Kecemburuan sosial, Pembangunan yang terabaikan, eksploitasi sumber kekayaan secara besar-besaran yang hasilnya tidak dinikmati sendiri oleh wilayah tersebut, dan adanya pendatang yang menimbulkan persepsi bahwa penduduk asli adalah penduduk kelas ii menjadikan OPM mendapat dukungan dan simpati dari kelompok yang semula menolak adanya OPM (Sefriani, 2003).
Bagi OPM mereka melakukan perjuangan, nemun bagi pemerintah tindakan mereka dianggap sebagai gerakan separatis.
Demikianlah pembahasan mengenai gerakan OPM yang saya dapatkan melalui telaah literatur. Saya harap tulisan dan informasi ini dapat bermanfaat.
Daftar Pustaka
Djafar, Z. (2016). Kemerdekaan Papua dan Relevansi Reaksi Tiga Negara. Jurnal Penelitian Politik, 9(1), 18.

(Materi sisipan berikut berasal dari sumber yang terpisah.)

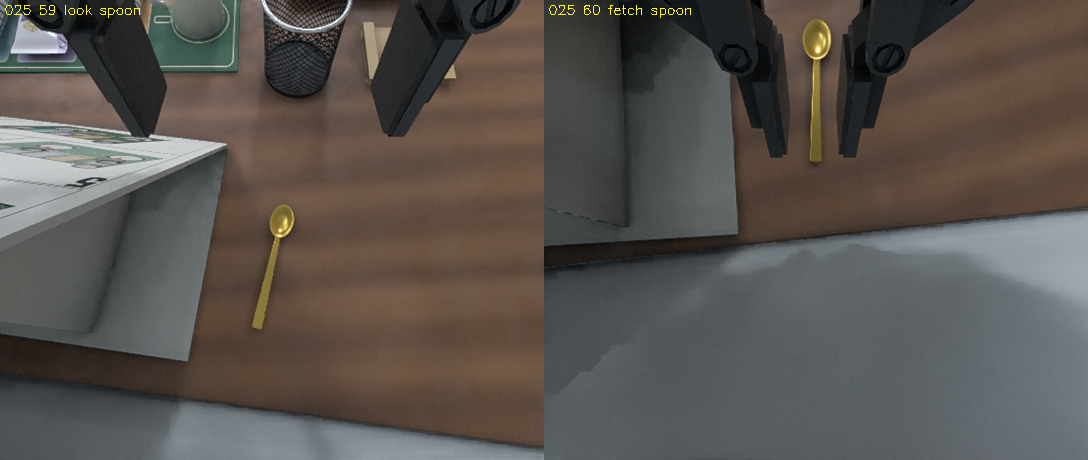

Edon, S. F. L., & Hidayat, N. A. (2021). Kewajiban Pemerintah Indonesia Terhadap Pelanggaran Ham Yang Dilakukan Oleh Kelompok Kriminal Bersenjata (Kkb) Di Papua. Jurnal Pendidikan Kewarganegaraan Undiksha, 9(3), 854–869.
Effendi, T., & Panjaitan, A. C. D. (2021). Konsekuensi Penetapan Status Kelompok Kriminal Bersenjata (KKB) Papua sebagai Teroris Menurut Hukum Pidana.
Kemenkopolhukam, O. H. K. P. (2021, April 29). Menko Polhukam: Organisasi dan Orang-Orang di Papua yang Lakukan Kekerasan Masif Dikategorikan Teroris. https://polkam.go.id/menko-polhukam-organisasi-orang-orang-papua-lakukan-kekerasan-masif/
Mukhtadi, M. (2021). Strategi Pemerintah Dalam Penanganan Gerakan Separatis Papua Dan Implikasinya Terhadap Diplomasi Pertahanan Indonesia (Government Strategies In Managing Papua Separatist Movement And Its Implications On Defense Diplomacy). Jurnal Diplomasi Pertahanan, 7(2).
Sefriani, S. (2003). Separatisme dalam Perspektif Hukum Internasional: Studi Kasus Organisasi Papua Merdeka. Jurnal Fakultas Hukum UII, 26(47).